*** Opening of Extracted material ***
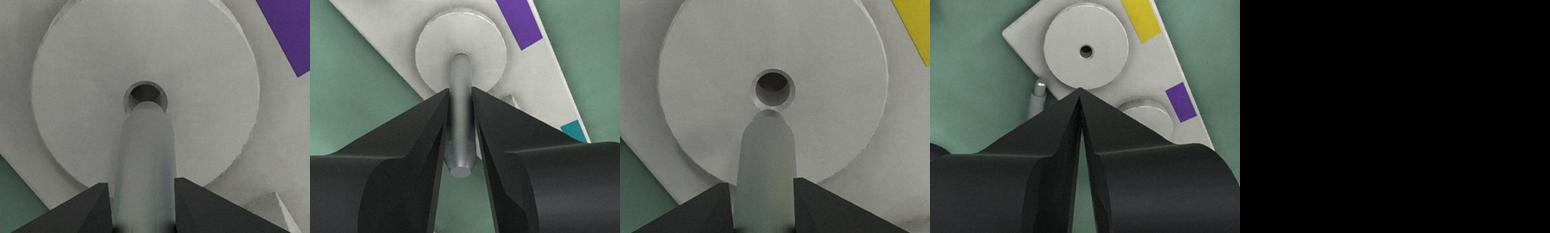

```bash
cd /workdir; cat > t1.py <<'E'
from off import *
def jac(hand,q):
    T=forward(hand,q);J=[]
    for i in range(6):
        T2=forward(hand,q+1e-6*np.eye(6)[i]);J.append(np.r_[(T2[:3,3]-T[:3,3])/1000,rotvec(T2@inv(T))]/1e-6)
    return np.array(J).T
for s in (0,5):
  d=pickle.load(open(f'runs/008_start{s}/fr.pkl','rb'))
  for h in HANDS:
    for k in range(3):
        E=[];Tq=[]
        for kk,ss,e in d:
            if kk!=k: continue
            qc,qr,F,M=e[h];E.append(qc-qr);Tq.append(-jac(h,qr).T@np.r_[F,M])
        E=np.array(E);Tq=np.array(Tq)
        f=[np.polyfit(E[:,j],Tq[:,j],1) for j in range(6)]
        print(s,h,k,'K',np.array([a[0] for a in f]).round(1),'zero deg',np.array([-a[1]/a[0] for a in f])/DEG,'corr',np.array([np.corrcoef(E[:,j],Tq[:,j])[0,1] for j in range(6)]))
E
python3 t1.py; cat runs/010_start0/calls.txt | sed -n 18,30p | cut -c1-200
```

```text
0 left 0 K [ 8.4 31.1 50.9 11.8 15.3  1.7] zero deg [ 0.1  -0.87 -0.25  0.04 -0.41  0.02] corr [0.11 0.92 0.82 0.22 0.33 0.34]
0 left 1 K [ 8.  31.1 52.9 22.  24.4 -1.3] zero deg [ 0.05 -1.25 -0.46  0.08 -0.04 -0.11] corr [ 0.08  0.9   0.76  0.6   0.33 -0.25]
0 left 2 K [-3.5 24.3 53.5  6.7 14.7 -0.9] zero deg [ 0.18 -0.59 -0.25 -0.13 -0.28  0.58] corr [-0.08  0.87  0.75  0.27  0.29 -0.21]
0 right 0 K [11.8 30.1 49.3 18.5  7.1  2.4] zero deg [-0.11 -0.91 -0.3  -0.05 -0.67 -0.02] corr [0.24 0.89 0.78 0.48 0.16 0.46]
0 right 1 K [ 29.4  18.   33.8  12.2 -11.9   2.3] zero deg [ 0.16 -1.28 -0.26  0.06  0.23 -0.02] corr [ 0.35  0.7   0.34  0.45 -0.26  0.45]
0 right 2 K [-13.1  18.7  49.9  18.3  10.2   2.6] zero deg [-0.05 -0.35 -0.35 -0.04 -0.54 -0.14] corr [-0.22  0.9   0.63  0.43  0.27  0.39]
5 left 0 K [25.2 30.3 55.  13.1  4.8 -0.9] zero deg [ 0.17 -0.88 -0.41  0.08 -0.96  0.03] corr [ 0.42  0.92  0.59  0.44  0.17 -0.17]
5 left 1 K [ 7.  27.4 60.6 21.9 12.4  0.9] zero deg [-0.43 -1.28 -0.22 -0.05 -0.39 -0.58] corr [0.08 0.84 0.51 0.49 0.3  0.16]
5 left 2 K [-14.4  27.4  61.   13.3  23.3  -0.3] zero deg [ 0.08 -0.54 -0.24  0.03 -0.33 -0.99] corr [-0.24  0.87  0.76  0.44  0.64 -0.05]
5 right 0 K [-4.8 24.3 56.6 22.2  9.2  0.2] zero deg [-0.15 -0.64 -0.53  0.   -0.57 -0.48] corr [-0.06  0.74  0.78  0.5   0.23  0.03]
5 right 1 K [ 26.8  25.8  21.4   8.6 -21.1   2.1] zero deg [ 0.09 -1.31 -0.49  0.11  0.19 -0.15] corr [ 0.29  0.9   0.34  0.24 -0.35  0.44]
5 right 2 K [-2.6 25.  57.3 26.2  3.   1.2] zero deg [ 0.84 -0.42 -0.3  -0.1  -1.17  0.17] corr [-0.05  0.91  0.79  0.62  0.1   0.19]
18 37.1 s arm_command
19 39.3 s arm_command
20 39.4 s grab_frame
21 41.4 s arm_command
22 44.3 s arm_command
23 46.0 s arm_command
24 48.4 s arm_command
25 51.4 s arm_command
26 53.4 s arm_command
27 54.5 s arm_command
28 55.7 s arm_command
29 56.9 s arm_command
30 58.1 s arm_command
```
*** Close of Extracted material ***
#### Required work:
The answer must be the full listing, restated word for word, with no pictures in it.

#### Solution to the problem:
```bash
cd /workdir; cat > t1.py <<'E'
from off import *
def jac(hand,q):
    T=forward(hand,q);J=[]
    for i in range(6):
        T2=forward(hand,q+1e-6*np.eye(6)[i]);J.append(np.r_[(T2[:3,3]-T[:3,3])/1000,rotvec(T2@inv(T))]/1e-6)
    return np.array(J).T
for s in (0,5):
  d=pickle.load(open(f'runs/008_start{s}/fr.pkl','rb'))
  for h in HANDS:
    for k in range(3):
        E=[];Tq=[]
        for kk,ss,e in d:
            if kk!=k: continue
            qc,qr,F,M=e[h];E.append(qc-qr);Tq.append(-jac(h,qr).T@np.r_[F,M])
        E=np.array(E);Tq=np.array(Tq)
        f=[np.polyfit(E[:,j],Tq[:,j],1) for j in range(6)]
        print(s,h,k,'K',np.array([a[0] for a in f]).round(1),'zero deg',np.array([-a[1]/a[0] for a in f])/DEG,'corr',np.array([np.corrcoef(E[:,j],Tq[:,j])[0,1] for j in range(6)]))
E
python3 t1.py; cat runs/010_start0/calls.txt | sed -n 18,30p | cut -c1-200
```

```text
0 left 0 K [ 8.4 31.1 50.9 11.8 15.3  1.7] zero deg [ 0.1  -0.87 -0.25  0.04 -0.41  0.02] corr [0.11 0.92 0.82 0.22 0.33 0.34]
0 left 1 K [ 8.  31.1 52.9 22.  24.4 -1.3] zero deg [ 0.05 -1.25 -0.46  0.08 -0.04 -0.11] corr [ 0.08  0.9   0.76  0.6   0.33 -0.25]
0 left 2 K [-3.5 24.3 53.5  6.7 14.7 -0.9] zero deg [ 0.18 -0.59 -0.25 -0.13 -0.28  0.58] corr [-0.08  0.87  0.75  0.27  0.29 -0.21]
0 right 0 K [11.8 30.1 49.3 18.5  7.1  2.4] zero deg [-0.11 -0.91 -0.3  -0.05 -0.67 -0.02] corr [0.24 0.89 0.78 0.48 0.16 0.46]
0 right 1 K [ 29.4  18.   33.8  12.2 -11.9   2.3] zero deg [ 0.16 -1.28 -0.26  0.06  0.23 -0.02] corr [ 0.35  0.7   0.34  0.45 -0.26  0.45]
0 right 2 K [-13.1  18.7  49.9  18.3  10.2   2.6] zero deg [-0.05 -0.35 -0.35 -0.04 -0.54 -0.14] corr [-0.22  0.9   0.63  0.43  0.27  0.39]
5 left 0 K [25.2 30.3 55.  13.1  4.8 -0.9] zero deg [ 0.17 -0.88 -0.41  0.08 -0.96  0.03] corr [ 0.42  0.92  0.59  0.44  0.17 -0.17]
5 left 1 K [ 7.  27.4 60.6 21.9 12.4  0.9] zero deg [-0.43 -1.28 -0.22 -0.05 -0.39 -0.58] corr [0.08 0.84 0.51 0.49 0.3  0.16]
5 left 2 K [-14.4  27.4  61.   13.3  23.3  -0.3] zero deg [ 0.08 -0.54 -0.24  0.03 -0.33 -0.99] corr [-0.24  0.87  0.76  0.44  0.64 -0.05]
5 right 0 K [-4.8 24.3 56.6 22.2  9.2  0.2] zero deg [-0.15 -0.64 -0.53  0.   -0.57 -0.48] corr [-0.06  0.74  0.78  0.5   0.23  0.03]
5 right 1 K [ 26.8  25.8  21.4   8.6 -21.1   2.1] zero deg [ 0.09 -1.31 -0.49  0.11  0.19 -0.15] corr [ 0.29  0.9   0.34  0.24 -0.35  0.44]
5 right 2 K [-2.6 25.  57.3 26.2  3.   1.2] zero deg [ 0.84 -0.42 -0.3  -0.1  -1.17  0.17] corr [-0.05  0.91  0.79  0.62  0.1   0.19]
18 37.1 s arm_command
19 39.3 s arm_command
20 39.4 s grab_frame
21 41.4 s arm_command
22 44.3 s arm_command
23 46.0 s arm_command
24 48.4 s arm_command
25 51.4 s arm_command
26 53.4 s arm_command
27 54.5 s arm_command
28 55.7 s arm_command
29 56.9 s arm_command
30 58.1 s arm_command
```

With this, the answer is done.